О, разве можно знать, за что и у кого просить прощения? Половины не знаешь, если не больше. Журавин из седьмого КБ… Только три года спустя я узнал, что он спился из-за одной моей остроты в его адрес на ученом совете. А скольких других обидел, не имея о том никакого понятия?

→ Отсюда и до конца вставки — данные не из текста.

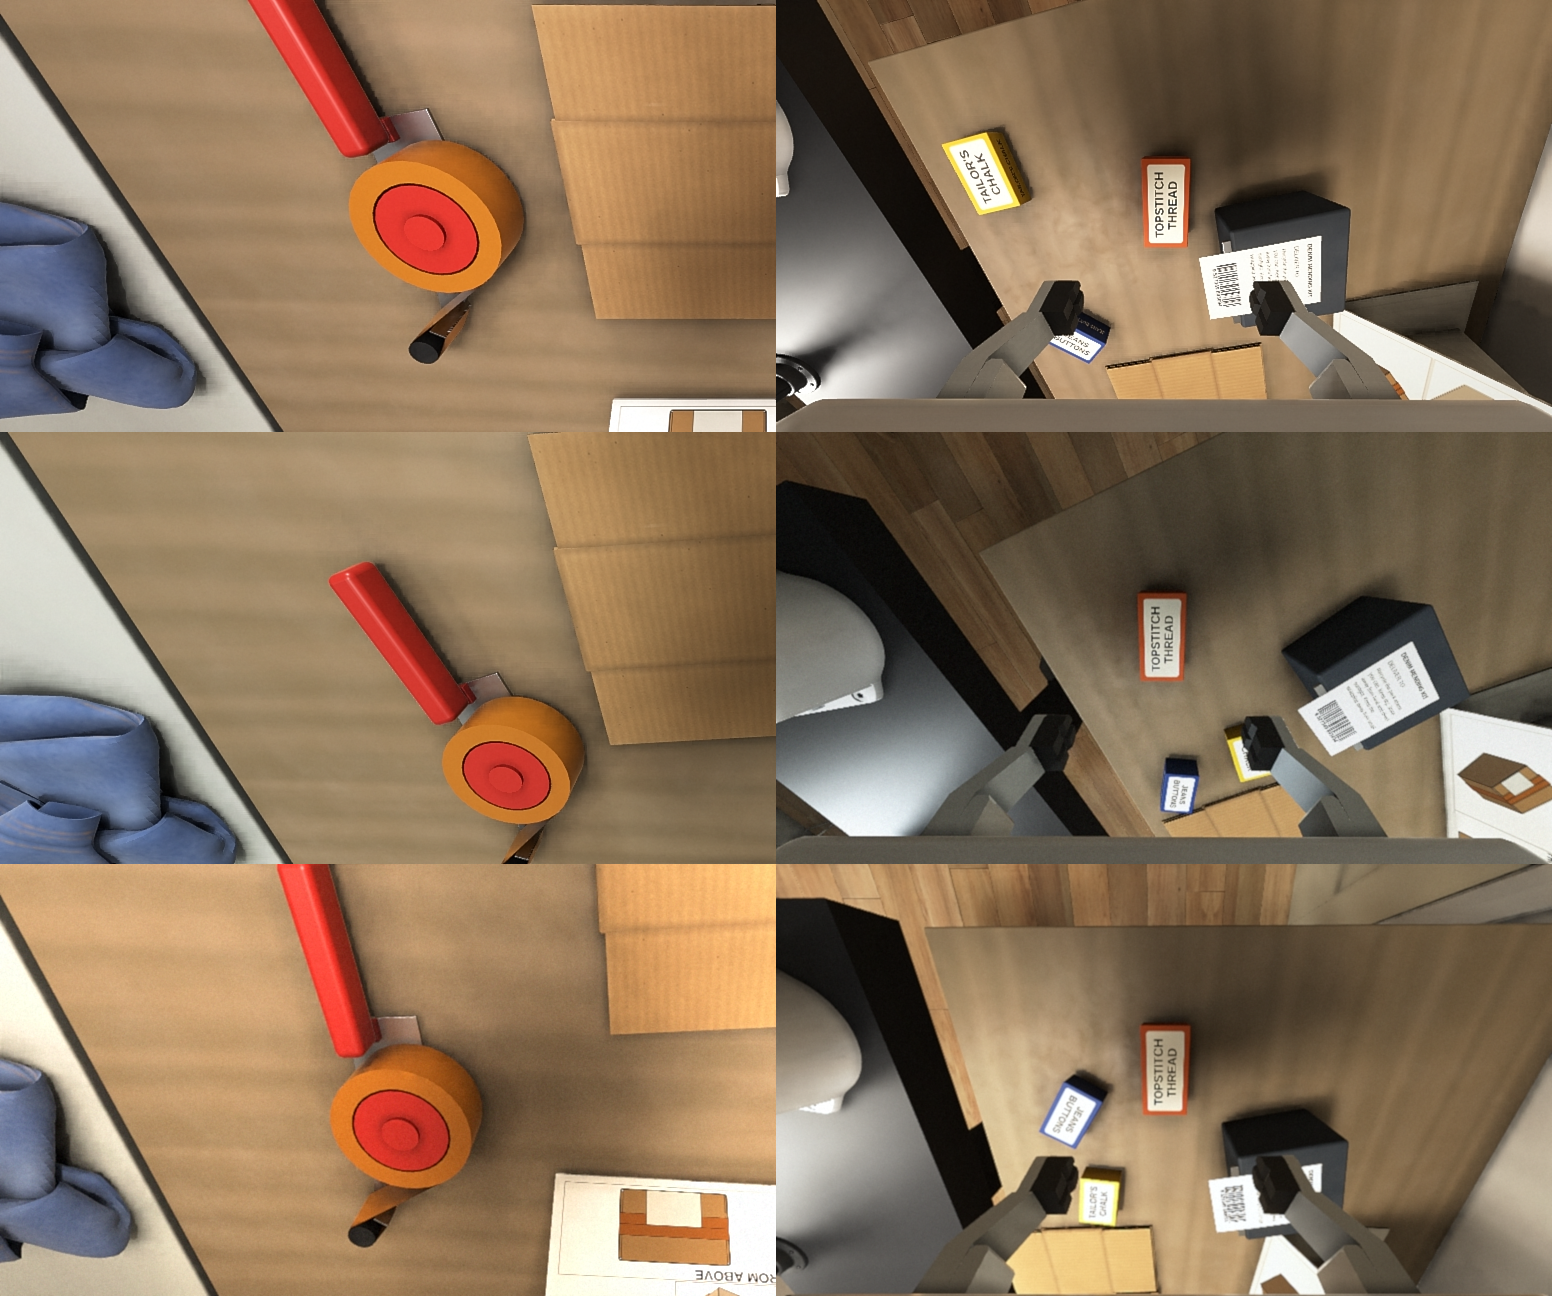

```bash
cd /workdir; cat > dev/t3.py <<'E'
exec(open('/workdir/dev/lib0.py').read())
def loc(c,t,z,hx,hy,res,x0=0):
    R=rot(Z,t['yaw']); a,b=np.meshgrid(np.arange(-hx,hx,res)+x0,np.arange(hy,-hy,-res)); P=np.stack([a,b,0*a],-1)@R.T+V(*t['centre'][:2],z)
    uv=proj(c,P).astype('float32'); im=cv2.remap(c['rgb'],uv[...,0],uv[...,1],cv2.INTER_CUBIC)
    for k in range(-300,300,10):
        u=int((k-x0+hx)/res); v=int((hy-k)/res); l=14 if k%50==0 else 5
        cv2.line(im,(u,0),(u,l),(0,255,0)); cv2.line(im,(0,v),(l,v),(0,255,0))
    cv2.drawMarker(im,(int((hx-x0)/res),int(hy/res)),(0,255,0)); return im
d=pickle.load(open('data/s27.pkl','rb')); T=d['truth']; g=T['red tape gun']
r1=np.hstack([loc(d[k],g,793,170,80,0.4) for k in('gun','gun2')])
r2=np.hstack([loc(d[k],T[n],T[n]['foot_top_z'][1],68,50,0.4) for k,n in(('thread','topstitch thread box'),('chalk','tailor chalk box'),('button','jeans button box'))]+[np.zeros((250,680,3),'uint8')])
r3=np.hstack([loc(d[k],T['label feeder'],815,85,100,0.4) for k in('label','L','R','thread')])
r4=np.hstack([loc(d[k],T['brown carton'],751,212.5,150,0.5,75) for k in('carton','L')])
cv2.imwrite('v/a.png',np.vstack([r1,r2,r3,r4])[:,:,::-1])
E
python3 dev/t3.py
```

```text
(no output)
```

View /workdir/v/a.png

Ты очень нравился одной девушке, она рядом с мамой лежала в палате. Когда ты входил, то сразу, натыкался на ее умоляющие глаза. Кто не знает значения этого взгляда? Но ты тогда был очень занят собой, другим. Она была очень больна. Много раз ты видел эти глаза… А однажды ты привычно вошел в палату, она лежала с комком платка у рта, отчего лицо состояло из одних громадных глаз. В глазах ее при виде тебя на миг что-то засветилось и погасло, и ушло в глубину… Послали за дежурным врачом, и ты подбежал к ней, взял ее руку, но она уже безраздельно отдалась своей муке, глаза ее невидяще смотрели уже сквозь тебя, прямо и далеко перед собой, уже оттуда, из безвозвратного далека и было поздно, все поздно…
Тебя и всех посторонних попросили выйти.
А на следующий день на ее месте лежала старуха с испуганным жабьим лицом — что-то неподвижно пучеглазое, пупырчатое, большеротое, с колотящимся зобом.
Простимся!
Прости и ты, мой неродившийся ребенок. Почему я боялся этого? Света, прости! Страшился вглядывания в свое лицо? Как делал сам… Отец, я знаю, ты ворочаешься во мне частью своего естества. Отец! Ведь не только же выемка от тебя осталась на моем любимом кожаном кресле. Я люблю… любил сидеть в нем, расположив руки на глянцевито потертых подлокотниках. Плюхнешься, бывало, на сиденье, оно полсекунды крепится, потом медленно уминается, осаживается под тобой, с шипеньем и оханьем выпуская воздух — и-и-у-у-ффф, а встанешь, оно с всасывающим присвистом снова заплывает воздухом, наливается, точно ямочка, продавленная пальцем на отечном лице сердечника, но выправляется не до конца, а держит посредине эту самую вмятину с потертой по краям кожей. Лунка, впадинка на сиденье кресла — ужель это все, что осталось от человека? Ты сам знаешь, что нет.